Saturday, February 08, 2025

Book of the Month: To The Lighthouse


I feel self conscious reviewing "classics". I worry I'm not 'getting it' and will look ignorant. But then, I also feel that if I'm not getting it, that says something too. So, here we go. Bear with me. 

There are some spoilers in this review. But this book was published in 1927, so you've had 98 years to read it before reading my spoilers. 

What I knew before reading the book - it was written by Virginia Woolf, a female author often described as a key feminist writer. No surprise then that To The Lighthouse is written almost exclusively through the point of view of female protagonists, mainly Mrs Ramsay, the mother of eight who narrates the first chunk of the book. Male characters are given short shrift, variously described as shallow, prickly, idealistic, boastful and with sensitive egos. 

The story starts with Mr and Mrs Ramsay on holiday on the Isle of Skye with their eight children and another half dozen assorted guests plus serving staff. It's evening. One of Mrs Ramsay's sons asks her if they can go to the lighthouse the next day. Mr Ramsay says no because the weather forecast is bad. Mrs Ramsay is silently annoyed at her husband for dismissively crushing her son's hopes. 

That takes up the first sixty pages. I was beginning to suspect the title was misleading and the family weren't going to go to the lighthouse. 

There was, however, a surprise reference to Cardiff - as a venue where Mr Ramsay was going to take his lecture tour. So, it wasn't all unspoken angst between the married couple. 

Mrs Ramsay oscillates between a dark pessimism about marriage and progeny, and then expends a lot of energy engineering opportunities for her house guests to get together. There is a proposal as two people are successfully coupled, and then she is on to thinking about the next match she could make. 

I had my hackles raised by some passing references to Anna Karenina. Fortunately Mrs Ramsay stands in stark contrast to Anna. For one thing, Mrs Ramsay seems much more realistic about life and finds joy in the things around her instead of mooning away over some idea that love is "out there".

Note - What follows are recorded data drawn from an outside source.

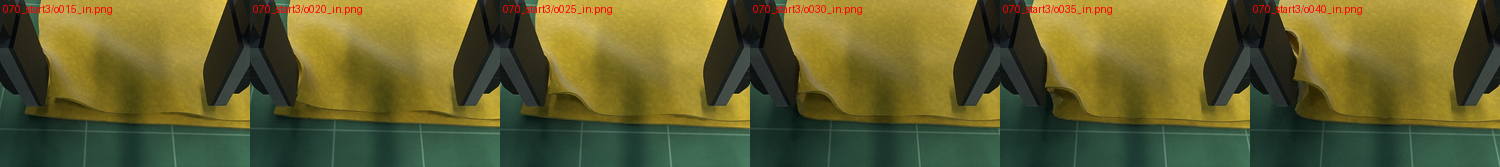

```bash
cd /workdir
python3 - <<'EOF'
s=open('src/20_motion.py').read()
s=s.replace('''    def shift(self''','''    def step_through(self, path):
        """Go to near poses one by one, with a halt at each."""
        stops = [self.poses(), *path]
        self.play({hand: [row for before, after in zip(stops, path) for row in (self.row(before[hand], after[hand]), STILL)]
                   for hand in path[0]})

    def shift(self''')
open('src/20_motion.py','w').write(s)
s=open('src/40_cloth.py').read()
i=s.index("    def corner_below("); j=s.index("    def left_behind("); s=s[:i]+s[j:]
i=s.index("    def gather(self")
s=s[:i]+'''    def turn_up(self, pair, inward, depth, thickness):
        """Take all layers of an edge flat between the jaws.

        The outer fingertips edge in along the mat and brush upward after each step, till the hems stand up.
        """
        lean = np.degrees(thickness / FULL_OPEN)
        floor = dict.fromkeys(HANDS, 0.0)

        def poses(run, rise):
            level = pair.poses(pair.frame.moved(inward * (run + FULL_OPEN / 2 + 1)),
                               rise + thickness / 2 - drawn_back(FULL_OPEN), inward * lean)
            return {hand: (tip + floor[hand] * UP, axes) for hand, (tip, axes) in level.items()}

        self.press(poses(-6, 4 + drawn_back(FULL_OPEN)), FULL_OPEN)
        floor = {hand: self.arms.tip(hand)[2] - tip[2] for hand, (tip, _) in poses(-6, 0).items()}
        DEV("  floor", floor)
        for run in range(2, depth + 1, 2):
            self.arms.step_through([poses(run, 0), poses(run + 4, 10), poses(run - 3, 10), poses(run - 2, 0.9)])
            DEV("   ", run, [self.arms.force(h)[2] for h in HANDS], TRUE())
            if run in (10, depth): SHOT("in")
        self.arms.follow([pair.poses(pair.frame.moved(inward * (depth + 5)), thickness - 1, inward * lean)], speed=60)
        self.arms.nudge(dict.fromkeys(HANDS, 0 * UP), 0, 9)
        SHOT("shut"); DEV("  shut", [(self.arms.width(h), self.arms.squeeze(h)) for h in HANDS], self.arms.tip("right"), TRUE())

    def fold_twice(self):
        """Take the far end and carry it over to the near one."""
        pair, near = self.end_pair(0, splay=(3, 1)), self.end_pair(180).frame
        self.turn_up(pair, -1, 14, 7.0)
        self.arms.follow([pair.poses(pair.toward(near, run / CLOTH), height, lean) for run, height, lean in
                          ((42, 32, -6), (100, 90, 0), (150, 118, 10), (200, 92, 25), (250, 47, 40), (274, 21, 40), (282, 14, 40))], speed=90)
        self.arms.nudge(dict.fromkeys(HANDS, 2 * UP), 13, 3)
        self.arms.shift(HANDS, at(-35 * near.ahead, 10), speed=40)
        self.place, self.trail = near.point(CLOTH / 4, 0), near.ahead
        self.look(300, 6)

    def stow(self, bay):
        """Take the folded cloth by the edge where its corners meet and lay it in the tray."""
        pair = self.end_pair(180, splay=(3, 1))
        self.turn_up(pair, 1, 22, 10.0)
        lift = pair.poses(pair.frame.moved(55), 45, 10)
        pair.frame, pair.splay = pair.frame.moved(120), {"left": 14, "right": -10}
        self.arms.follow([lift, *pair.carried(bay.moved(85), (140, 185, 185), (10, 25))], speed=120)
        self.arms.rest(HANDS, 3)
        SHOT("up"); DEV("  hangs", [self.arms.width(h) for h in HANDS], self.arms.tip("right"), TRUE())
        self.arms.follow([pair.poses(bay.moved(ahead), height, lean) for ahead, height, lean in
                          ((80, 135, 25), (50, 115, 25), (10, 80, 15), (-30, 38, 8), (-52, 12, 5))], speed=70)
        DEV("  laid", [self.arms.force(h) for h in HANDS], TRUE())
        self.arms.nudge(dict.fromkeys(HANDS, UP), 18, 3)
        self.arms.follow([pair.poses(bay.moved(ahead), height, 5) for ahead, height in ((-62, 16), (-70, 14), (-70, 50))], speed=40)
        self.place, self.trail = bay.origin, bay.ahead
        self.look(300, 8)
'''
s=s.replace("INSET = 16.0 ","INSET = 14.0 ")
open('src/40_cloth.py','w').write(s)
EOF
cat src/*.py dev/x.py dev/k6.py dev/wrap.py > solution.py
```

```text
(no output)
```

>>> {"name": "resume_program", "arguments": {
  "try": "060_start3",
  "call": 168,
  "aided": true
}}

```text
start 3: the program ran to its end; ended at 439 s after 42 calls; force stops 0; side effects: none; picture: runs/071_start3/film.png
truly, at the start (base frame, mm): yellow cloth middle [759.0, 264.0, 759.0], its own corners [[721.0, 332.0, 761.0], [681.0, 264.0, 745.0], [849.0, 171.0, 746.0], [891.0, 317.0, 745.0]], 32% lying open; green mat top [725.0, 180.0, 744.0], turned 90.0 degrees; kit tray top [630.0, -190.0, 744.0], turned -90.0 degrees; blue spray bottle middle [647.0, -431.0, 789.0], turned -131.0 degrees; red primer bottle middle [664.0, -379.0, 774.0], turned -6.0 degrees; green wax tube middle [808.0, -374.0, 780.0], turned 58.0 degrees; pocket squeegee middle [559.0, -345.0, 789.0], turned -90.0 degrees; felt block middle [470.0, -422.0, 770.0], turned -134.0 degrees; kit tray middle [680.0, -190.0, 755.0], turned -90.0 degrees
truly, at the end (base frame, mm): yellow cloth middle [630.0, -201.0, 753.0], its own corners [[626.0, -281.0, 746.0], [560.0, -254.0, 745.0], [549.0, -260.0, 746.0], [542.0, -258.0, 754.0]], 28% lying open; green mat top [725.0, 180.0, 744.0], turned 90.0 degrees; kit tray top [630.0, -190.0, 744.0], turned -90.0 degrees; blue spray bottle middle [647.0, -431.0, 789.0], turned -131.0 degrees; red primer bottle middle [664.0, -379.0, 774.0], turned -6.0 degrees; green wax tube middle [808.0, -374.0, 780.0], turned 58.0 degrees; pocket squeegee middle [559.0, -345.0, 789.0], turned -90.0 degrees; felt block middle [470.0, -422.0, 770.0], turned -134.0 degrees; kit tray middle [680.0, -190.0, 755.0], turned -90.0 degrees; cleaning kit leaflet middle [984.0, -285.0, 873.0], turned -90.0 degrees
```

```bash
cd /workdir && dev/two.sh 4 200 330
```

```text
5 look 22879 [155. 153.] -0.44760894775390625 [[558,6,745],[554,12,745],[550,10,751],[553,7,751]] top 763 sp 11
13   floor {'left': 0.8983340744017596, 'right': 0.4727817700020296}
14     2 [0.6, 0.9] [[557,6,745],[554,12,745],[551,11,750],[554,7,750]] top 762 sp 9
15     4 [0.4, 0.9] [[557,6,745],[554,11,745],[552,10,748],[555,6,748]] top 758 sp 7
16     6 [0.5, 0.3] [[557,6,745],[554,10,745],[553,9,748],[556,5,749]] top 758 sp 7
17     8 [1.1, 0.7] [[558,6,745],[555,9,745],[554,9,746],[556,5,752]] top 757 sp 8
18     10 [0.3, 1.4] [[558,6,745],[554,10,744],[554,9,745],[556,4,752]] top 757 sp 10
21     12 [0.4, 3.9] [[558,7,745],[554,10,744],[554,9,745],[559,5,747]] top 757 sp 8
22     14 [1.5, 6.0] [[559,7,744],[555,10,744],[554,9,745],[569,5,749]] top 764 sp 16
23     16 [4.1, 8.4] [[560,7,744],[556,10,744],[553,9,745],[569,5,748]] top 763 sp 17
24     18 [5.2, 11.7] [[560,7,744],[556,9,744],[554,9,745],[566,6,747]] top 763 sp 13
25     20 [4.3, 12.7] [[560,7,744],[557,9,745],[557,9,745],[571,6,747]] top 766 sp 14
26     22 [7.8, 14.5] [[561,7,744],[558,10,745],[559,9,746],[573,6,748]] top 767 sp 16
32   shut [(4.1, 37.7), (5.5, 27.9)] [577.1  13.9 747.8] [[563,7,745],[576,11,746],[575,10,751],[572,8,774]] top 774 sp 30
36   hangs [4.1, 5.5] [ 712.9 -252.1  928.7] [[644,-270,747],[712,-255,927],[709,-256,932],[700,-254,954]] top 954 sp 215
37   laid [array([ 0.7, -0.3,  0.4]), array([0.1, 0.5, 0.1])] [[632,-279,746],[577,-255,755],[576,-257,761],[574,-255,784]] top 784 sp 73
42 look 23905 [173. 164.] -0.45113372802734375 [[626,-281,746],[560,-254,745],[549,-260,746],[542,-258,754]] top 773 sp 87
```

And then, just when we've got to know Mrs Ramsay, she unexpectedly dies, in a throwaway paragraph at the end of a chapter. I don't know if the author got bored of her, or what. But it's a sudden - and bold - shift in the story. 

What follows is a brief series of vignettes, as the local cleaning lady tries to maintain the holiday home over several years. In the same way that the house declines, so too, Mrs Ramsay's idealised visions of the future are shown to come to naught. One son Andrew, who was supposed to become a famous mathematician, is killed by a shell during the war. A daughter, Prue, who is supposed to grow into a true beauty, dies due to pregnancy complications. The couple who got engaged on Skye get trapped in a loveless marriage. 

The message seems to be that whatever our hopes for the future, life gets in the way. It's pessimistic in the extreme and more nihilistic than I expected. 

The book ends with the remaining members of the family returning to Skye. The kid who wanted to go to the lighthouse finally gets to go, even though by this point he is a pouting teenager who really doesn't want to go. They arrive at the lighthouse but before they get out of the boat the book ends. 

Final point - the cover art. This book was part of a set of ten 'classics' that I was given several years ago. The cover art is deeply uninspiring, although after I read the book it felt very apt. (It doesn't show a lighthouse!) Then a few days after I finished the book, I saw a copy with a very different, and much nicer, cover that makes it look like a completely different type of book!